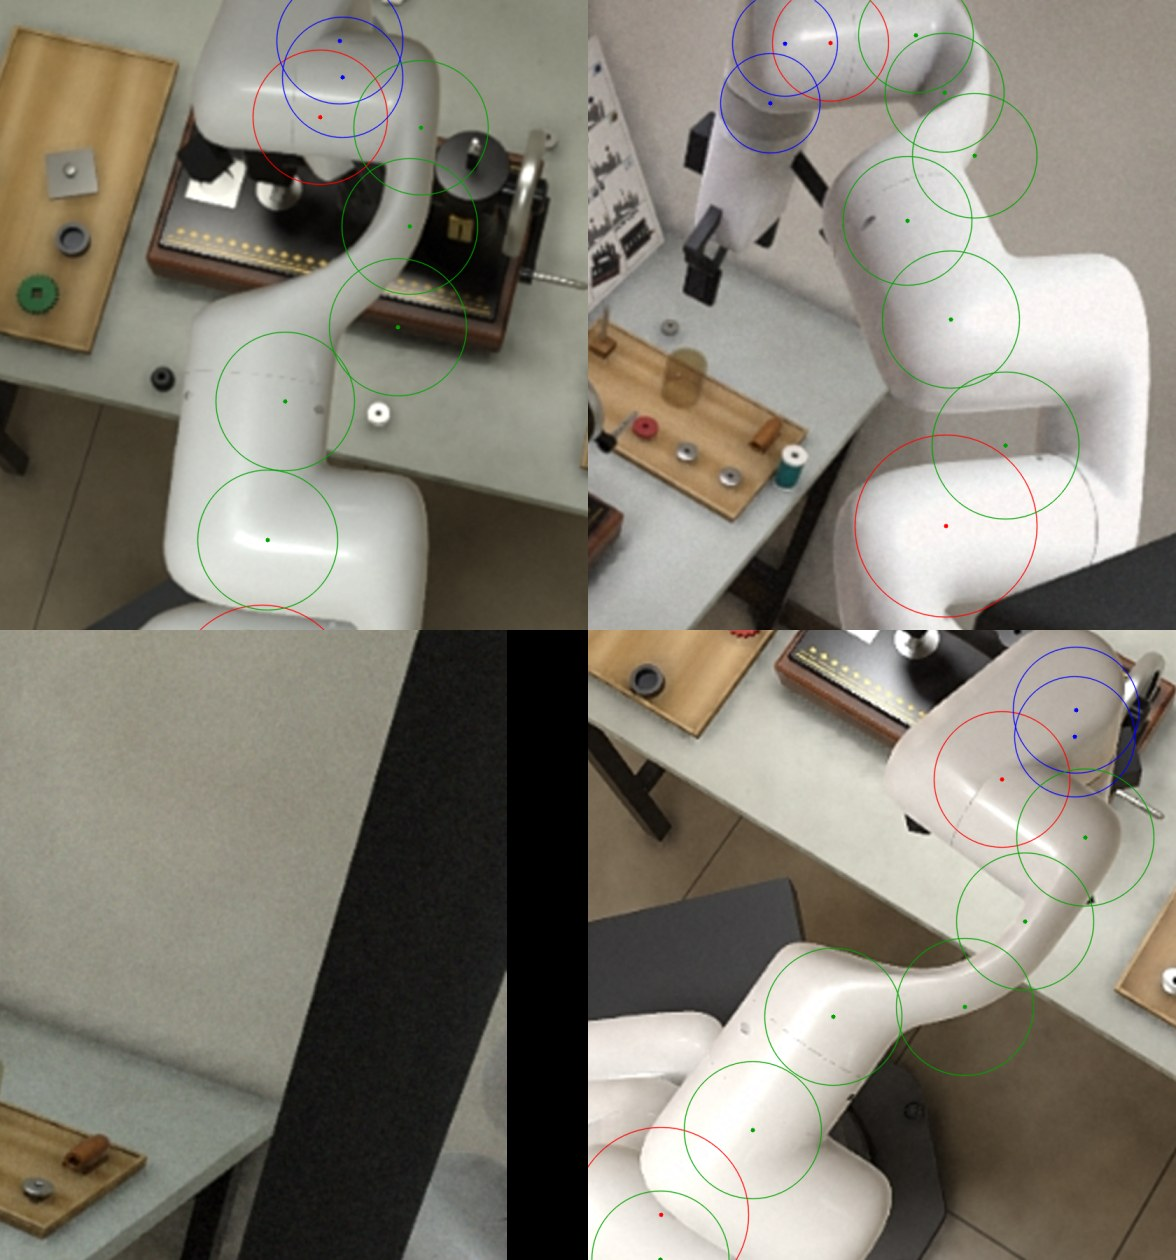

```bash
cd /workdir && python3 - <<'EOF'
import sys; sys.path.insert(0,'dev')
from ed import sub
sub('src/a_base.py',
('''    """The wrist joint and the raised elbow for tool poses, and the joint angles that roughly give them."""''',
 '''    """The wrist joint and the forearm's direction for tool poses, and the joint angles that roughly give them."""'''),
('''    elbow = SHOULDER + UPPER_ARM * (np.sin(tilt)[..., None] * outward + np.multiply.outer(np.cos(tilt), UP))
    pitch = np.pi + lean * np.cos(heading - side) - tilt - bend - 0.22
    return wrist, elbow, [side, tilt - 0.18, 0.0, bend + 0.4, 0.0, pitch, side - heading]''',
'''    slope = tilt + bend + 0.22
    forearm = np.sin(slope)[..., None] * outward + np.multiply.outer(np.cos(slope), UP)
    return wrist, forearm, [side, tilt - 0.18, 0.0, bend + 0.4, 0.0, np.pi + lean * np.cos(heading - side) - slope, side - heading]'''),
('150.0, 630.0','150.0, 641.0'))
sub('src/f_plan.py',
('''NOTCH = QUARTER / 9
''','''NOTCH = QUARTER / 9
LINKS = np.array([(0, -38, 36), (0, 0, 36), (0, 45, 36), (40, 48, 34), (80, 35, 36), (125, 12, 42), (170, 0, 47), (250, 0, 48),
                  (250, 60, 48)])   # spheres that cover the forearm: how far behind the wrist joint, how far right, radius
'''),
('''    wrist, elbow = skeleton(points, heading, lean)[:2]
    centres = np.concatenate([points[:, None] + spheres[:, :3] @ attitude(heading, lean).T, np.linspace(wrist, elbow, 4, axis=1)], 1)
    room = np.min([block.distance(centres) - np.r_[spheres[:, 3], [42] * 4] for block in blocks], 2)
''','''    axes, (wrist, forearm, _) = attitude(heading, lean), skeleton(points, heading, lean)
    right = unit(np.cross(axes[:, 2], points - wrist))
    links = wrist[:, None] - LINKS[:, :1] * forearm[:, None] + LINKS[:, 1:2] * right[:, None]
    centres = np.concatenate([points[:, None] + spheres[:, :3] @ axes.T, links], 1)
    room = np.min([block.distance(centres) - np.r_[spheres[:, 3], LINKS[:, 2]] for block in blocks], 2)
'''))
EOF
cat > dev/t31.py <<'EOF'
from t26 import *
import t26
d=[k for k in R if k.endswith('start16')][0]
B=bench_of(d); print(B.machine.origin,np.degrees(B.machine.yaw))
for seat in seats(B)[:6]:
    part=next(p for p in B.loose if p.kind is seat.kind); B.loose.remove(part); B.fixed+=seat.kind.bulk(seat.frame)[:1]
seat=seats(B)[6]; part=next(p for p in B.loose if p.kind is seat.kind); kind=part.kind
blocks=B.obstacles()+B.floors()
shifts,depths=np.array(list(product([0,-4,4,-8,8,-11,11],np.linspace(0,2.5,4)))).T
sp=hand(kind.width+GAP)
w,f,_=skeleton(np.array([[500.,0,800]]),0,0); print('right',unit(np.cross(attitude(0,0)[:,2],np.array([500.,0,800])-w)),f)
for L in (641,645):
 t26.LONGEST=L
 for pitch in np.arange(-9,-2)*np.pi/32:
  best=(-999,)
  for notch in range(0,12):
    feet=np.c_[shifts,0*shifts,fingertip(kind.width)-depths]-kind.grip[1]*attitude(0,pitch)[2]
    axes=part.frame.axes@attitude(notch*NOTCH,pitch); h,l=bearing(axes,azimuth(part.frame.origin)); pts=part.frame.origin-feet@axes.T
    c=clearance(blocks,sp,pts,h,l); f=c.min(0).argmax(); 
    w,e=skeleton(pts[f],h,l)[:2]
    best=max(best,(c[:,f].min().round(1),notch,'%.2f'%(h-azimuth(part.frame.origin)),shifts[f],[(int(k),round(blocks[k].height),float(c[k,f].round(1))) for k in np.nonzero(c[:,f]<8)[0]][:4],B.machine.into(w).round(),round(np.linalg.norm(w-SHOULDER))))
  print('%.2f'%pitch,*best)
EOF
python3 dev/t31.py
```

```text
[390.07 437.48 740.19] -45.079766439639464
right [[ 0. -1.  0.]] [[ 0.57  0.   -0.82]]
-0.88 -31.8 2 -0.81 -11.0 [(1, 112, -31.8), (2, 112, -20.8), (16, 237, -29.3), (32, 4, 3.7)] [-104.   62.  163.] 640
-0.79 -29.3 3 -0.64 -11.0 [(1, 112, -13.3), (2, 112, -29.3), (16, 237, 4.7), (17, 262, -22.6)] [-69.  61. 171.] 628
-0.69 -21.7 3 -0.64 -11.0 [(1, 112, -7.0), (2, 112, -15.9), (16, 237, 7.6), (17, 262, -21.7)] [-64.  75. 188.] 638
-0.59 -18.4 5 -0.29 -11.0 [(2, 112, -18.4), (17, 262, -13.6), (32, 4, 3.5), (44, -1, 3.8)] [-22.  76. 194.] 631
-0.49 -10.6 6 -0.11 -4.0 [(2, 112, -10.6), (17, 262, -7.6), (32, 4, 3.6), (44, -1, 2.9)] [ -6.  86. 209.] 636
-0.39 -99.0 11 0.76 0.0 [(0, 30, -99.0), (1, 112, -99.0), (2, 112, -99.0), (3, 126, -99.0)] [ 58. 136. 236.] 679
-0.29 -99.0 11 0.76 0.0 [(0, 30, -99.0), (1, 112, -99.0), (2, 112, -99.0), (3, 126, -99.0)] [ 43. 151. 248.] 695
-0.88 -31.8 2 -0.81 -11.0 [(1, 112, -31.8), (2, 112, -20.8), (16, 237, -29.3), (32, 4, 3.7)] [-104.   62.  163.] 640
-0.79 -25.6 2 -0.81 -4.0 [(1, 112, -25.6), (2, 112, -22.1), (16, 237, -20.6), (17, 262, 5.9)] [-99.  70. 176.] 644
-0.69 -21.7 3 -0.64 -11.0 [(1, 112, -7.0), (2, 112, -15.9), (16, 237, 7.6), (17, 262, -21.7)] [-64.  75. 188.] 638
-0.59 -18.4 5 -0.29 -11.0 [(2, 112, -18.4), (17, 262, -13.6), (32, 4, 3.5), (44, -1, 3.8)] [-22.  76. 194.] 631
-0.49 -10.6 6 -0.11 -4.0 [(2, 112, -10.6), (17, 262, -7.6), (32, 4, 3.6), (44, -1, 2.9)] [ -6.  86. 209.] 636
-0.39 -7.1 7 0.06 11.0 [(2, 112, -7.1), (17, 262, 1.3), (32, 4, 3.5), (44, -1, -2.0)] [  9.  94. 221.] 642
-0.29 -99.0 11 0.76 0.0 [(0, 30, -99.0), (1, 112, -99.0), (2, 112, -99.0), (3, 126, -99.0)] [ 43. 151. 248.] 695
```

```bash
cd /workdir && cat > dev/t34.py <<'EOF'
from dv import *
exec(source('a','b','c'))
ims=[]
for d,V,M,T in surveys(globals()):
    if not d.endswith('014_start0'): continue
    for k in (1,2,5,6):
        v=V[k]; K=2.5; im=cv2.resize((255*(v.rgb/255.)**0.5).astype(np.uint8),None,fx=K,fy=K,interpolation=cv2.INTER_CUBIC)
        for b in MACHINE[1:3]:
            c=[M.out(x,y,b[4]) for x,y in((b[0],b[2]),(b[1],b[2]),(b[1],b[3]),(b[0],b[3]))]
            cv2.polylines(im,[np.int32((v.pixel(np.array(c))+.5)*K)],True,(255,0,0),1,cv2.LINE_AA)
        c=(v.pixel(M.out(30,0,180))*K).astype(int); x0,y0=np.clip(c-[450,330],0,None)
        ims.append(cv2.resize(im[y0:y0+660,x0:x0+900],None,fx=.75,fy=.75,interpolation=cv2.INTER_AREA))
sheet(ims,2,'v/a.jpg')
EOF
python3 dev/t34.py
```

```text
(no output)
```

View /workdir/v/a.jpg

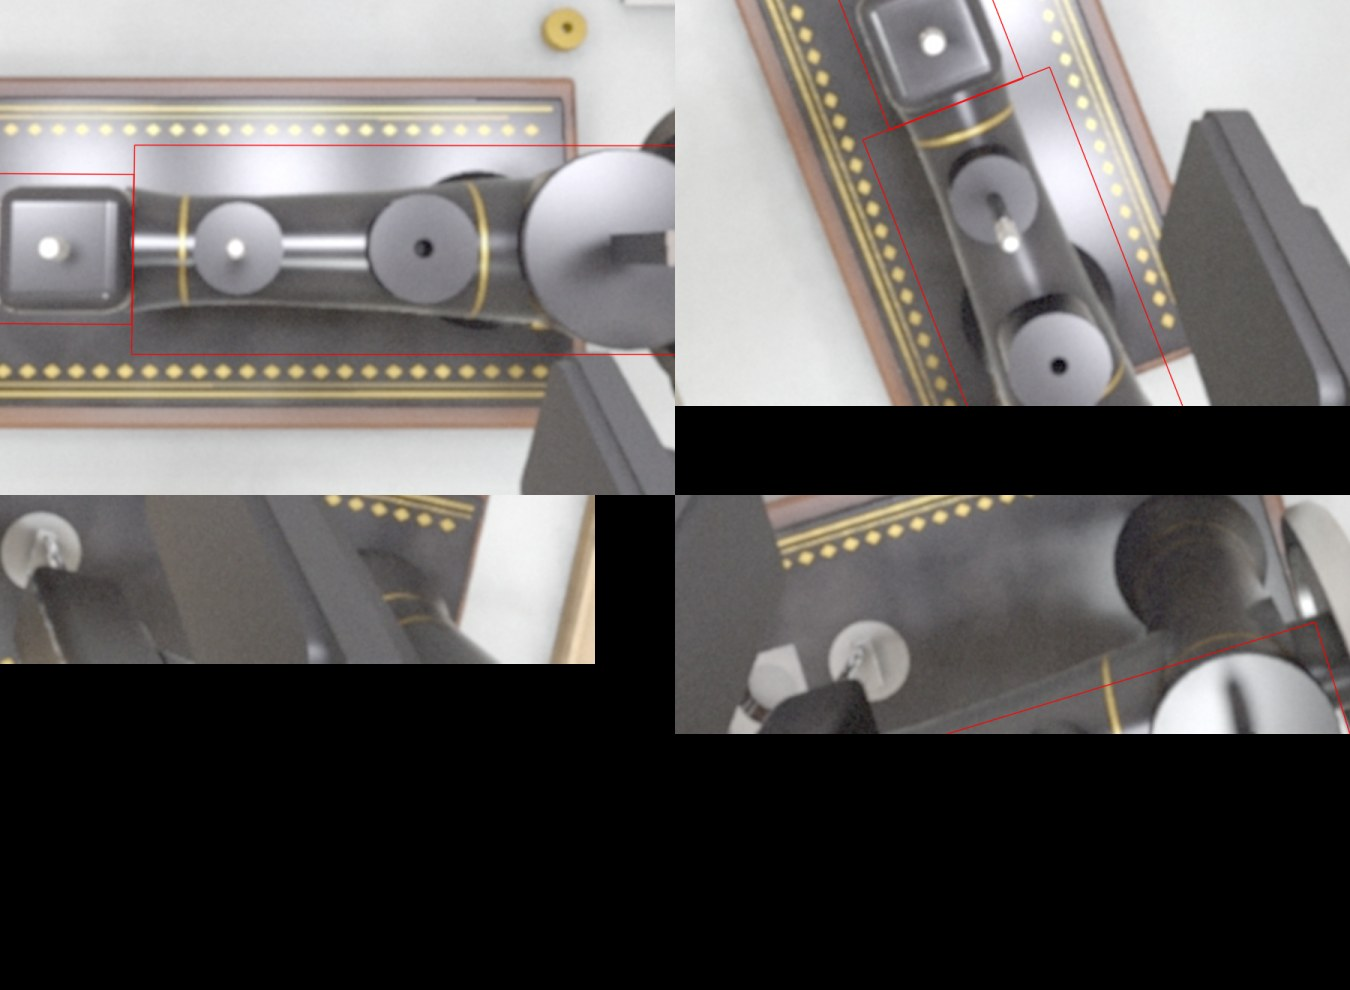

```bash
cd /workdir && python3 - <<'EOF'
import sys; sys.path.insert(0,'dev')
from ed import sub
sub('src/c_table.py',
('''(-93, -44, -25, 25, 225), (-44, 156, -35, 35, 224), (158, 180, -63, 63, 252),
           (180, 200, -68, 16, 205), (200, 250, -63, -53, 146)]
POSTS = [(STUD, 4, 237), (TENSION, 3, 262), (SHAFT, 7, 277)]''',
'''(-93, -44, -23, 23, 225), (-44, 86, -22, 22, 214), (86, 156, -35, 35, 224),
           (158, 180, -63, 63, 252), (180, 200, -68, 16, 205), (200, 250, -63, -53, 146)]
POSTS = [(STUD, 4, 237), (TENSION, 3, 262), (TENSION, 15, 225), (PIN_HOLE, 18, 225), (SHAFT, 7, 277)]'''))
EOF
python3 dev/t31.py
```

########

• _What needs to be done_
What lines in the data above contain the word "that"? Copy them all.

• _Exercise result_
('''    """The wrist joint and the raised elbow for tool poses, and the joint angles that roughly give them."""''',
 '''    """The wrist joint and the forearm's direction for tool poses, and the joint angles that roughly give them."""'''),
                  (250, 60, 48)])   # spheres that cover the forearm: how far behind the wrist joint, how far right, radius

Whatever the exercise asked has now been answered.